C. Motion to Strike and Motion to Dismiss Count 6
The Peirce Firm requests that paragraphs 1 through 102, 103, 144, 153, and 179 of the amended complaint be struck from the complaint pursuant to Federal Rule of Civil Procedure 12(f) because they allegedly contain "immaterial, impertinent, or scandalous matter." This Court finds that the Peirce Firm has failed to meet its substantial burden in supporting a Rule 12(f) motion to strike.
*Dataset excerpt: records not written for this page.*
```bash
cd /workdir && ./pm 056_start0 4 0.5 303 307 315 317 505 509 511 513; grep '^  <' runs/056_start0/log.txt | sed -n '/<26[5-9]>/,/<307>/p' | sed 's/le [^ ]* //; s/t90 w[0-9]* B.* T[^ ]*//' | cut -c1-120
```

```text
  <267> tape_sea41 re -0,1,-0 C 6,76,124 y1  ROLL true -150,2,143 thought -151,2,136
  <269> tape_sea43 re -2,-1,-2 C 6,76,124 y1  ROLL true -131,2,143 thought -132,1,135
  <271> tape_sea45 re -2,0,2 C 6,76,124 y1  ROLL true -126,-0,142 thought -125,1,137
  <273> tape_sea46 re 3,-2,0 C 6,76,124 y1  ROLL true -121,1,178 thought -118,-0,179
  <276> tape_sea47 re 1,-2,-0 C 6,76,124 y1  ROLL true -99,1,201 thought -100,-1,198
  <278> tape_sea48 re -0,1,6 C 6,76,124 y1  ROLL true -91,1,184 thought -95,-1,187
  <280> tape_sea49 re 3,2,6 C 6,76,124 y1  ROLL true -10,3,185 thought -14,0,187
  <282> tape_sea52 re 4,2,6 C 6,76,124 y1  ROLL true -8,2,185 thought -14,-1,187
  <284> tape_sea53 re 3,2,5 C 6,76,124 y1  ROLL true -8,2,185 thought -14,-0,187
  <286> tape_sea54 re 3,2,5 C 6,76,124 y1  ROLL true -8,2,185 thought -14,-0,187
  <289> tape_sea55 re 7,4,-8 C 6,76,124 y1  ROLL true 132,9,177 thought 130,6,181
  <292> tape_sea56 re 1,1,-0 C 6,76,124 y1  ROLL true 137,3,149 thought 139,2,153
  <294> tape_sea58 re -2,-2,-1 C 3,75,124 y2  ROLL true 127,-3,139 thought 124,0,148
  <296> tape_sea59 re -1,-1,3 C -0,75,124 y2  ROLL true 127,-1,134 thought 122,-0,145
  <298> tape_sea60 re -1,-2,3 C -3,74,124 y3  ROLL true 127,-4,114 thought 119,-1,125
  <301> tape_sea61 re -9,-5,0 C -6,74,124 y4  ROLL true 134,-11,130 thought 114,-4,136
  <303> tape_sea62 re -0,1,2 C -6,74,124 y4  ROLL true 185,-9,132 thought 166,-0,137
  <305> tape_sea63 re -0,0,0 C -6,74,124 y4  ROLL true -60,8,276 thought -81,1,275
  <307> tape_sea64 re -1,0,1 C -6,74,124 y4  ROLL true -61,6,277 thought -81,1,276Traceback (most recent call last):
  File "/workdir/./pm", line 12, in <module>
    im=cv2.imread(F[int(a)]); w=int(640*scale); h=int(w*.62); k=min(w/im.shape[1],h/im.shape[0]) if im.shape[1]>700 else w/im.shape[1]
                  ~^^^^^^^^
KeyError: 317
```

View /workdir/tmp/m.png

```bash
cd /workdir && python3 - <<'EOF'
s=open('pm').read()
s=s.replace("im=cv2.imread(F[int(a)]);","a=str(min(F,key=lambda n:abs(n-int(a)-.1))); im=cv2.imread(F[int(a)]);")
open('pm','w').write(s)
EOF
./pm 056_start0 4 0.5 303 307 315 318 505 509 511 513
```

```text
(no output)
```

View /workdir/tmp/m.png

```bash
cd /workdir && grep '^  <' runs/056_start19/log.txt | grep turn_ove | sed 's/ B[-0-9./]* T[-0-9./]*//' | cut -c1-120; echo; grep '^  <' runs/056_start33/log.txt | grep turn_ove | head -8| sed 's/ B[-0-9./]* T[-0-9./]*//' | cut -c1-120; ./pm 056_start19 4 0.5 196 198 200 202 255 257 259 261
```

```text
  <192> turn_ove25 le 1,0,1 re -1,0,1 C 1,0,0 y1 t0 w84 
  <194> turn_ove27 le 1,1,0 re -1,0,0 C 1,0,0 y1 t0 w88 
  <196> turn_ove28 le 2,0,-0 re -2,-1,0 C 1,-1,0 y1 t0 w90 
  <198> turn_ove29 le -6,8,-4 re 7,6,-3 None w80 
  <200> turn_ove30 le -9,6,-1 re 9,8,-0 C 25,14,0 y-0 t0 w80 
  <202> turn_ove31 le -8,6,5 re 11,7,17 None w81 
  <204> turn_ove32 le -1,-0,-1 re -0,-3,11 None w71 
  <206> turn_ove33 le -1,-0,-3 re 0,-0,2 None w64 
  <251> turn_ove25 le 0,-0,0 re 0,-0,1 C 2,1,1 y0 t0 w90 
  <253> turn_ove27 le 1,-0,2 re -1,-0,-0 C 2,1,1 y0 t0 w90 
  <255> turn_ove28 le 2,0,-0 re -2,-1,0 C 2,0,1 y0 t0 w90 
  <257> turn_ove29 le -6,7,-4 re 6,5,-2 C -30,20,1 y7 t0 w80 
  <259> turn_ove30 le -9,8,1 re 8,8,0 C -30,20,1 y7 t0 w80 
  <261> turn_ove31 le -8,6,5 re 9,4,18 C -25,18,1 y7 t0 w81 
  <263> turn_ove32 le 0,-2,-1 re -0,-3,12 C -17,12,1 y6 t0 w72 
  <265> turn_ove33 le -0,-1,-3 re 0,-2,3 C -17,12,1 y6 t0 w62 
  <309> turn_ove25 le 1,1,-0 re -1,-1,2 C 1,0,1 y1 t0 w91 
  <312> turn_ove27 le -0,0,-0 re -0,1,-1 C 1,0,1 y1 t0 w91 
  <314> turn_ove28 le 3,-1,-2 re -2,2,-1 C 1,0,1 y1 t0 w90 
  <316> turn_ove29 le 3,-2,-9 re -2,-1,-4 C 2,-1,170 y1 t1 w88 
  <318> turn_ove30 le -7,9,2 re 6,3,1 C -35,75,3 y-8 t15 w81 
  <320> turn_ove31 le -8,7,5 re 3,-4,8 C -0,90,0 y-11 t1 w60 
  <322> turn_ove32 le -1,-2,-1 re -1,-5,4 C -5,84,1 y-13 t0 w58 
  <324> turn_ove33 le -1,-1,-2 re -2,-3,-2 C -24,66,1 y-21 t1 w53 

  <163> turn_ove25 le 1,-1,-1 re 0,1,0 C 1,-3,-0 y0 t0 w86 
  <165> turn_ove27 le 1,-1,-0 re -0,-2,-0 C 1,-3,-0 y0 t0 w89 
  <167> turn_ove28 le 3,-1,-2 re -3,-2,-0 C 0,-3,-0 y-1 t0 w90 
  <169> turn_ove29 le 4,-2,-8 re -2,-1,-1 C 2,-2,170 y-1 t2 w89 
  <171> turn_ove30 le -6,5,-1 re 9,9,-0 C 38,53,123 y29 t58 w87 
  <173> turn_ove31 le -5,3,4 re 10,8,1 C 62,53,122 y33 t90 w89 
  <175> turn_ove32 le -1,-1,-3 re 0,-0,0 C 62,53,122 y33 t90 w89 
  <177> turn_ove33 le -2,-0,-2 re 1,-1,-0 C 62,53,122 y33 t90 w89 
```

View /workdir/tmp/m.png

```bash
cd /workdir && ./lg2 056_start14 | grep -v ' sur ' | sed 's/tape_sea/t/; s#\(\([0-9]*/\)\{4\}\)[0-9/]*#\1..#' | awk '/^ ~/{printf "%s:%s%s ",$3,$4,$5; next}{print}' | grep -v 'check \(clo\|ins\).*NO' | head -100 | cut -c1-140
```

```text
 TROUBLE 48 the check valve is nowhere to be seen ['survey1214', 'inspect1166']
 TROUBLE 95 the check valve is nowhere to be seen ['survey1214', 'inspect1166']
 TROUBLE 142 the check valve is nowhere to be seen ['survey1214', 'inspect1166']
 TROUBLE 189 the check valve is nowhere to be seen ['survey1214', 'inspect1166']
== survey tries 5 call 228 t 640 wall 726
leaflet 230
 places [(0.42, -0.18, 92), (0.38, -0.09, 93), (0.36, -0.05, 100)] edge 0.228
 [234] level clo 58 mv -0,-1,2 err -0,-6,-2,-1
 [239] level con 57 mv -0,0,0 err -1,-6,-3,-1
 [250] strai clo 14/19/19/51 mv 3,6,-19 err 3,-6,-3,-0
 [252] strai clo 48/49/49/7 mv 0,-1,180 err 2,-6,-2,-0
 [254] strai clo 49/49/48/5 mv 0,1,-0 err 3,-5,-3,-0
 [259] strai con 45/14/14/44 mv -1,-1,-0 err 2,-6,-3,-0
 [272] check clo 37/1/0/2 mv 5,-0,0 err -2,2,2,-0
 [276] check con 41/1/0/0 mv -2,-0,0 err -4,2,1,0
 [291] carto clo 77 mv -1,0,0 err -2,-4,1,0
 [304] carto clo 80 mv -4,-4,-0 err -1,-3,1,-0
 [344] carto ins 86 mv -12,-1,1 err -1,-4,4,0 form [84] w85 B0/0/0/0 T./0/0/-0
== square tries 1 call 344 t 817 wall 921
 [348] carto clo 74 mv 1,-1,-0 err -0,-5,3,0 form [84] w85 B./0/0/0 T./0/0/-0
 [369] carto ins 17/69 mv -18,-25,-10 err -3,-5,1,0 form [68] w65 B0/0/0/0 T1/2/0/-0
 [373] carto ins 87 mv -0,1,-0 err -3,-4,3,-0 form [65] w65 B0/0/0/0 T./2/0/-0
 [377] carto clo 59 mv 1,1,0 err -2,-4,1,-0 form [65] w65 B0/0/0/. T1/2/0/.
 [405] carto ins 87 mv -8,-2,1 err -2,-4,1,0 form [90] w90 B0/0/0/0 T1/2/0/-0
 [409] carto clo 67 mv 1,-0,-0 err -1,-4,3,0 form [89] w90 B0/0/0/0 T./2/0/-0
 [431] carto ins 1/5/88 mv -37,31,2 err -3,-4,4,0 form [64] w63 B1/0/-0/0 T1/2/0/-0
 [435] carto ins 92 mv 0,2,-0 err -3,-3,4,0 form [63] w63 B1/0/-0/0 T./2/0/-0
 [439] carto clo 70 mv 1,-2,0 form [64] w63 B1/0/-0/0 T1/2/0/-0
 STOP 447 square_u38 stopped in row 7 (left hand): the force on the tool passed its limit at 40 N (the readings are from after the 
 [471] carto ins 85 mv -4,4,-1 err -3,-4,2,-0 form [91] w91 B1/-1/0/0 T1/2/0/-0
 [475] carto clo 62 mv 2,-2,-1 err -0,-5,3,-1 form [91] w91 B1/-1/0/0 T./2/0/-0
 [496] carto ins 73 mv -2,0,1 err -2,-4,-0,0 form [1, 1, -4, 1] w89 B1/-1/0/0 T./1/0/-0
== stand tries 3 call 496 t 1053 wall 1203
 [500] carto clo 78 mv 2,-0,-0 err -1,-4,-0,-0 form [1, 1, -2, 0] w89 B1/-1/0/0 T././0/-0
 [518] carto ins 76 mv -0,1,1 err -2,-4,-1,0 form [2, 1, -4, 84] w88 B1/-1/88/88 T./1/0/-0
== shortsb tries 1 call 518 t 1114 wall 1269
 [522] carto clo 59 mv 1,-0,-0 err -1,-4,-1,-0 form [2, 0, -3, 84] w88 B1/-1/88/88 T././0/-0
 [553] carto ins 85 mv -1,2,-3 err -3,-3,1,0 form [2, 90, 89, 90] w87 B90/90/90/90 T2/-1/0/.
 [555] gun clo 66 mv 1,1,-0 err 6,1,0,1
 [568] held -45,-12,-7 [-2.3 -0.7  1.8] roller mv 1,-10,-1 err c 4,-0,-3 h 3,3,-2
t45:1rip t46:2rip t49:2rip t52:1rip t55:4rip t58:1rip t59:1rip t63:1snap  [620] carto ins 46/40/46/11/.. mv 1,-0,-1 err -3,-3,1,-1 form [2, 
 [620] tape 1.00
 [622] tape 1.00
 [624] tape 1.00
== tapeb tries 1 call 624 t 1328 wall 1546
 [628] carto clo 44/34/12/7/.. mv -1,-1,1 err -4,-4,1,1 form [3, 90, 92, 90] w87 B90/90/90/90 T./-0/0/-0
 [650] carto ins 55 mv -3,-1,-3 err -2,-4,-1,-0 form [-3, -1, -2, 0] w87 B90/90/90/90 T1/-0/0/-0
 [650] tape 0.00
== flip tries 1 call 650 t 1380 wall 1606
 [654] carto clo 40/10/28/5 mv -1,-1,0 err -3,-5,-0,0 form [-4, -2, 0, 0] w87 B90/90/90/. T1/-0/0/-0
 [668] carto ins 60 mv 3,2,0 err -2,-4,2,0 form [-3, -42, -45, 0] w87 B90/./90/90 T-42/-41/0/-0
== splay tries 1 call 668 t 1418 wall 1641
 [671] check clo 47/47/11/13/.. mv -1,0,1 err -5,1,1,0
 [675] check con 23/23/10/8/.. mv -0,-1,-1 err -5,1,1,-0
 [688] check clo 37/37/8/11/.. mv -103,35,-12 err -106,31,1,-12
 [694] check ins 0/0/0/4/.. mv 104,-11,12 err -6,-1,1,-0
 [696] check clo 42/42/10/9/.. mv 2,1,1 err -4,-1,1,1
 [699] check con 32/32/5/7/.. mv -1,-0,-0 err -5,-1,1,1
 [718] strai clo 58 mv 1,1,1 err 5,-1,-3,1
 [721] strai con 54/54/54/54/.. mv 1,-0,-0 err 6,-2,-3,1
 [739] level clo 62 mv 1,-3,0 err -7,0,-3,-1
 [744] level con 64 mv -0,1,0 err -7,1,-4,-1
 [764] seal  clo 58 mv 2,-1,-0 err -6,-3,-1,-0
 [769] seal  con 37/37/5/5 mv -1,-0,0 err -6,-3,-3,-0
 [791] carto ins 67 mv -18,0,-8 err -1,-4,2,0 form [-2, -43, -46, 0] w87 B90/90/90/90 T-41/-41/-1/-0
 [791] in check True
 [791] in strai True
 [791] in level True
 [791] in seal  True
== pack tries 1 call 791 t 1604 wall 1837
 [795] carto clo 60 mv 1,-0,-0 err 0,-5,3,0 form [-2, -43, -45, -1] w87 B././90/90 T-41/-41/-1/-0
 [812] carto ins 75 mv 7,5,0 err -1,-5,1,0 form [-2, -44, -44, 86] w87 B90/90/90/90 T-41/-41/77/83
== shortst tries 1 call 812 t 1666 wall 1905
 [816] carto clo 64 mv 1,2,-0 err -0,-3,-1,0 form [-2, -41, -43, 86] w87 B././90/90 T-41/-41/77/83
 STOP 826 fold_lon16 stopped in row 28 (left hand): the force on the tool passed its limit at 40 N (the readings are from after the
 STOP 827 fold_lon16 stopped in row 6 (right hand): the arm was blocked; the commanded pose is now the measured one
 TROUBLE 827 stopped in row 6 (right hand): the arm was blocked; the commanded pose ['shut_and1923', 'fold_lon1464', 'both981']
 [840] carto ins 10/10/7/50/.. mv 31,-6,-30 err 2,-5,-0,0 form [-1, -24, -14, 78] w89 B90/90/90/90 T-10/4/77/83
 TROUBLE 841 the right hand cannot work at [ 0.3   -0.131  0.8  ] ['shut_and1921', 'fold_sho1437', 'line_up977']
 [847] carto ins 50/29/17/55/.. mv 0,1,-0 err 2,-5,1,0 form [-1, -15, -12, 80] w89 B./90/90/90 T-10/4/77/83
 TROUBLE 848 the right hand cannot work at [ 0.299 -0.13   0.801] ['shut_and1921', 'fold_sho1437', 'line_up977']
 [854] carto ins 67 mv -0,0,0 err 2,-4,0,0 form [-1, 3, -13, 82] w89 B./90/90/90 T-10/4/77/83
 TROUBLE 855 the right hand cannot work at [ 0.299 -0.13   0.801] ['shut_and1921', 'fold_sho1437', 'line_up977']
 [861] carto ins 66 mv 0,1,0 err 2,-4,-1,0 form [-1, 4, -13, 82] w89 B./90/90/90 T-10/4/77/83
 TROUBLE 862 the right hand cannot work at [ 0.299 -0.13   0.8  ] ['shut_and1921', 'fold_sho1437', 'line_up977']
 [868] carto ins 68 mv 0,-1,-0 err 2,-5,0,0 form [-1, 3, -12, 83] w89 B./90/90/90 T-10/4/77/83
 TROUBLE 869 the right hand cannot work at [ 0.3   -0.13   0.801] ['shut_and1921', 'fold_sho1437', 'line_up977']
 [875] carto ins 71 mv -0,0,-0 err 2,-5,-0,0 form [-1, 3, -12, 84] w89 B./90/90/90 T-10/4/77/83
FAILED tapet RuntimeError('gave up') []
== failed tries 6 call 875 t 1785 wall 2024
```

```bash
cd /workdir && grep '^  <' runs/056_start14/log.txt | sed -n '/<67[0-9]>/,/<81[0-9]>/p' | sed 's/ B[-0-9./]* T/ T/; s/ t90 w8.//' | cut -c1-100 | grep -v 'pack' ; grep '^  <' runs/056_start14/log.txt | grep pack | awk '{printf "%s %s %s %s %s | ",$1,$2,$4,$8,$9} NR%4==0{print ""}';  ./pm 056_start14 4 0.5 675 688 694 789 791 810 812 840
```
Accordingly, because these allegations will not be stricken, the Peirce Firm's motion to dismiss Count 6 of the amended complaint is also denied.
IV. Conclusion
For the above-stated reasons, this Court makes the following rulings: The motion of Robert Peirce, Jr., Louis A. Raimond and Mark Coulter to dismiss Counts 1 through 4 of plaintiff's amended complaint is GRANTED as to Counts 1 and 2 and DENIED as to Counts 3 and 4; The Peirce Firm's motion to dismiss Count 6 of the amended complaint or alternatively to strike paragraphs 1 through 102, 103, 144, 153, and 179 of the plaintiff's amended complaint is DENIED; Defendant Gilkison's motion to join in the motions, memoranda and replies of co-defendants, as applicable is DENIED as untimely; and CSX's motion for leave to amend complaint is DENIED AS MOOT. Further, CSX's motion for oral argument is DENIED because the briefs submitted by counsel for the plaintiff and the defendant were sufficient to aid this Court's decision.
IT IS SO ORDERED.
The Clerk is DIRECTED to transmit a copy of this memorandum opinion and order to counsel of record herein.